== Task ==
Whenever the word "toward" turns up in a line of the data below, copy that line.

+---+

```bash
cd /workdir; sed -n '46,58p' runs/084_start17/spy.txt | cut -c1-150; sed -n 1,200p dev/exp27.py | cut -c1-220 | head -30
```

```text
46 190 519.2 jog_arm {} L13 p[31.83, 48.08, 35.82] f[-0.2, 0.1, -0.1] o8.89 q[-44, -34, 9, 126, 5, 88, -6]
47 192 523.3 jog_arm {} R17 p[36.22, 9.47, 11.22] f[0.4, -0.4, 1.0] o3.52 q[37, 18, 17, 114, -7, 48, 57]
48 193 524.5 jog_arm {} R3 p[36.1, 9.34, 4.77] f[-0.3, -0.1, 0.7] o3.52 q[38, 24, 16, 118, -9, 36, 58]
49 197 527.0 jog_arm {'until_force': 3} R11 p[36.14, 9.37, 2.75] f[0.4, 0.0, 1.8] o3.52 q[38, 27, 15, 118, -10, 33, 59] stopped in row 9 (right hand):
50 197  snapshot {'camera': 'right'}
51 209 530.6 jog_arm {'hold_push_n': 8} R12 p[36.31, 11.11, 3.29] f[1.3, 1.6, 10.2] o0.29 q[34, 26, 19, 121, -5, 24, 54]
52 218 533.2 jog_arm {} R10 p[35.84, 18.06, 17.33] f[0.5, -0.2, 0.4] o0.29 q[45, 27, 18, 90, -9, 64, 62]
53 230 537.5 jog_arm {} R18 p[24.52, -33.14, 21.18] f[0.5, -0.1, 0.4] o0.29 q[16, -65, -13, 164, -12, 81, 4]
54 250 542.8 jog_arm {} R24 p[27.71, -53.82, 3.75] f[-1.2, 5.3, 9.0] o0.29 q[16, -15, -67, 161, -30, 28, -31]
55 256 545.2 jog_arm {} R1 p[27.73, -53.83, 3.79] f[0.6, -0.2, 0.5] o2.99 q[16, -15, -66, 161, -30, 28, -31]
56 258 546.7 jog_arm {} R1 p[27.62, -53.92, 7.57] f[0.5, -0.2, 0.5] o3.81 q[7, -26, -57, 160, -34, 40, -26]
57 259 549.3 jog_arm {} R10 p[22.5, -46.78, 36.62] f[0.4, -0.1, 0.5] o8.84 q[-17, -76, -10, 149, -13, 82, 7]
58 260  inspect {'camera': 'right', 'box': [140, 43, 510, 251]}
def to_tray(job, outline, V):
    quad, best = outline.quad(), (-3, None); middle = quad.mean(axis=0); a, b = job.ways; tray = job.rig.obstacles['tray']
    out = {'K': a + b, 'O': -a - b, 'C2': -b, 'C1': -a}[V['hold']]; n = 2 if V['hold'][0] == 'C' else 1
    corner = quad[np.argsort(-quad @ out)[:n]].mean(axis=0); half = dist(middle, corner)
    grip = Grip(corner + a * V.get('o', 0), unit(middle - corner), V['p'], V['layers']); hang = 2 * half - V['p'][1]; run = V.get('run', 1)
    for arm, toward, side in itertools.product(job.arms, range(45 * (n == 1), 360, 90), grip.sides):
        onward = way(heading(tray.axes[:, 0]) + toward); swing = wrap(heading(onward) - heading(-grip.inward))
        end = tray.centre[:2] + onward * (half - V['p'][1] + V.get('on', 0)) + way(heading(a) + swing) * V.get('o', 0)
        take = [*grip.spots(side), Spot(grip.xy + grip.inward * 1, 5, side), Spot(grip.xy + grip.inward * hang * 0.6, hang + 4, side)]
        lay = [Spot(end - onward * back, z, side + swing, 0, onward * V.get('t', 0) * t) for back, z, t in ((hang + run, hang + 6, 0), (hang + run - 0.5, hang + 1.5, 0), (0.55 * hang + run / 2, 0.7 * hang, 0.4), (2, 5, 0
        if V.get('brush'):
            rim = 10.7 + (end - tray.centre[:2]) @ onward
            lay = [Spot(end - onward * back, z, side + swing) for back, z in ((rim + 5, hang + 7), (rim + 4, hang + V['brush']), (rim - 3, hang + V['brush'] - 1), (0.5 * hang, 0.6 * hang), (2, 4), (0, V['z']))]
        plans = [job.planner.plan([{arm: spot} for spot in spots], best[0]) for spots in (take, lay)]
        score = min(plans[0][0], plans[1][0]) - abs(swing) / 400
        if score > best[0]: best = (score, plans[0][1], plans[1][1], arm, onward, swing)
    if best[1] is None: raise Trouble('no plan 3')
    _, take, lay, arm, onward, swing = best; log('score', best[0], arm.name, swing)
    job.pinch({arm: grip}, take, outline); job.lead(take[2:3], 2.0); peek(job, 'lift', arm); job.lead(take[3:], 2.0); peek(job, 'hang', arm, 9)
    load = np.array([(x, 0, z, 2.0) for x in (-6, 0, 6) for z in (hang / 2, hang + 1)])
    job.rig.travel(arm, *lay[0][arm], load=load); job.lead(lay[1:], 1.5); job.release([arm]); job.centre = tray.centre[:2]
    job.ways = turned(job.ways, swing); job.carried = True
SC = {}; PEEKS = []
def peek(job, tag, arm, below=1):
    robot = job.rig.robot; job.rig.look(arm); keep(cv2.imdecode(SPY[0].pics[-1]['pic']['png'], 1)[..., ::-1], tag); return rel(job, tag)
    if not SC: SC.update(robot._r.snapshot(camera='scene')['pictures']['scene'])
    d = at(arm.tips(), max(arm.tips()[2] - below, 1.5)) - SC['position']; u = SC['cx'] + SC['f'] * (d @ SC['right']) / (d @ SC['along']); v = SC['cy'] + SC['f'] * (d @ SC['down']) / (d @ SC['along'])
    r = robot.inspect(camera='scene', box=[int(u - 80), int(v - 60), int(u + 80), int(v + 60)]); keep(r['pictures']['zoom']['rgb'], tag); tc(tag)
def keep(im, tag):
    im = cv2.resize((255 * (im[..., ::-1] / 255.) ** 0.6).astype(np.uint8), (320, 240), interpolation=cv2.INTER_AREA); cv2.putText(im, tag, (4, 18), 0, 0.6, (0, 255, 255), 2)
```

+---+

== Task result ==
    for arm, toward, side in itertools.product(job.arms, range(45 * (n == 1), 360, 90), grip.sides):
        onward = way(heading(tray.axes[:, 0]) + toward); swing = wrap(heading(onward) - heading(-grip.inward))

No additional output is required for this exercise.